Bundesministerin Andrea Nahles, MdB diskutiert über Projekt zur Inklusion
Die Beschäftigungssituation hat sich stetig verbessert
Andernach. Das Projekt „Inklusion, Analyse und Intervention“ („InAnI“) soll behinderte Menschen im Landkreis Mayen-Koblenz durch intensive, langfristige und auf den einzelnen Menschen abgestimmte Unterstützung an den allgemeinen Arbeitsmarkt heranführen. Für dieses Projekt hat das Jobcenter Mayen-Koblenz bei einem Bundesprogramm den Zuschlag erhalten. Für zwei Jahre kümmern sich nun die Integrationsfachdienste der Barmherzigen Brüder in Saffig um deren Umsetzung.
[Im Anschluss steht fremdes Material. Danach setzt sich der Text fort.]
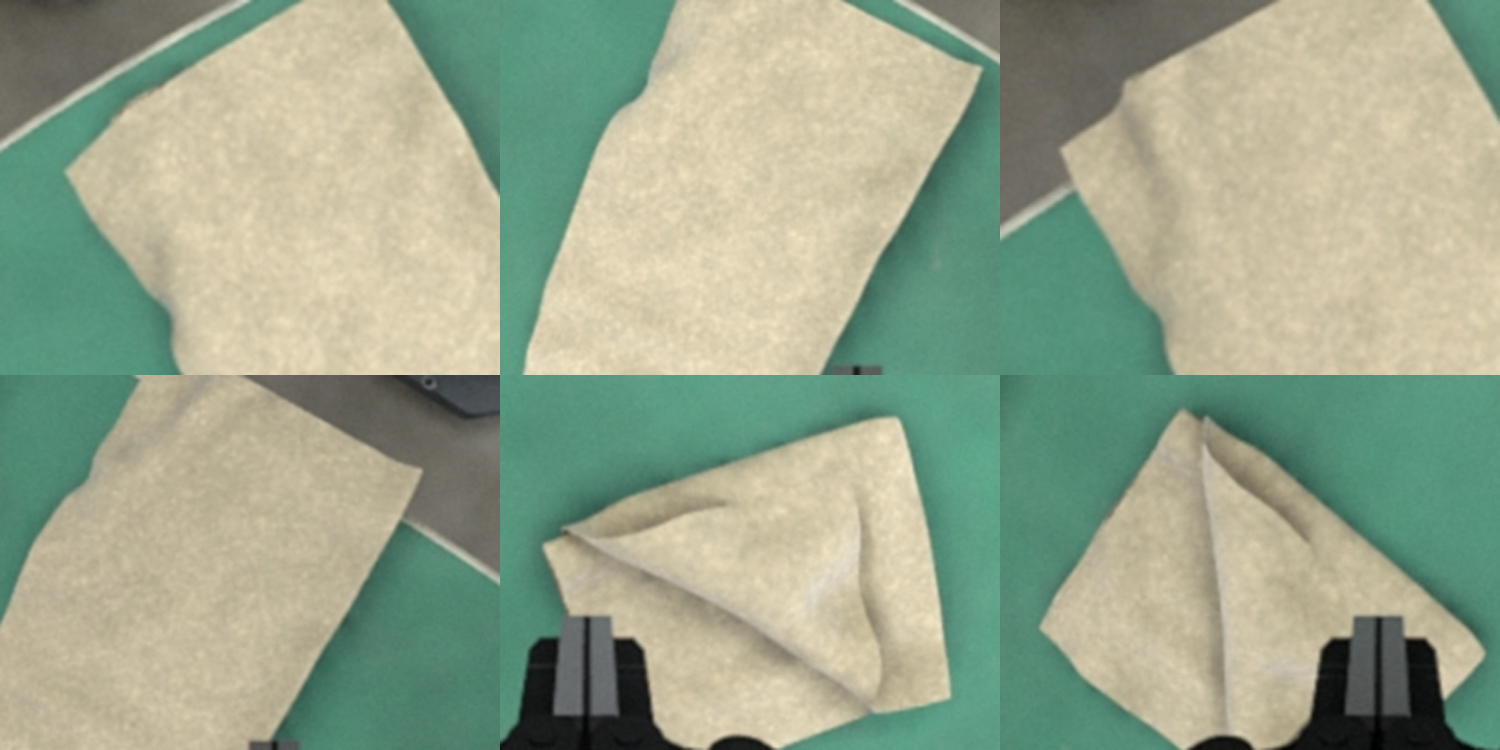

Im Rahmen ihrer Sommerreise durch den Wahlkreis nahm die Bundestagsabgeordnete Andrea Nahles an einer Diskussionsrunde mit Holger Brandt, dem kaufmännischen Direktor der Barmherzigen Brüder sowie Partnern aus der Wirtschaft teil. Dabei hob sie die Bedeutung des Programms hervor: „Die Menschen mit Behinderung haben bislang häufig Schwierigkeiten auf dem Arbeitsmarkt, weil ihre individuellen Fähigkeiten und Potenziale nicht ausreichend gefördert wurden. Dies soll sich in diesem Programm grundlegend ändern.“, erläuterte die Ministerin ihre Motivation, das Bundesprogramm zu entwickeln. Sie verwies in ihrem Statement auf die aktuellen Zahlen des Arbeitsmarktes, die eine deutliche Verbesserung der Beschäftigungssituation schwerbehinderter Menschen aufweisen. „Schwerbehinderte Menschen in Arbeit zu bringen, ist mir wichtig, weil es ihnen durch die Teilhabe am Arbeitsleben auch weitere Perspektiven ermöglicht“, begründete Andrea Nahles ihre Bemühungen. Wichtig sei daher eine gute Zusammenarbeit mit den Partnerinnen und Partnern aus der Wirtschaft. „Ich bin froh, dass heute so viele Interessierte gekommen sind und sich in die Gesprächsrunde eingebracht haben. Dadurch nehme ich wichtige Impulse mit nach Berlin. Menschen mit Behinderung in Arbeit zu bringen, ist eine wichtige und lohnende Aufgabe, die auch künftig im Fokus meiner Arbeit liegen wird“, betonte Andrea Nahles.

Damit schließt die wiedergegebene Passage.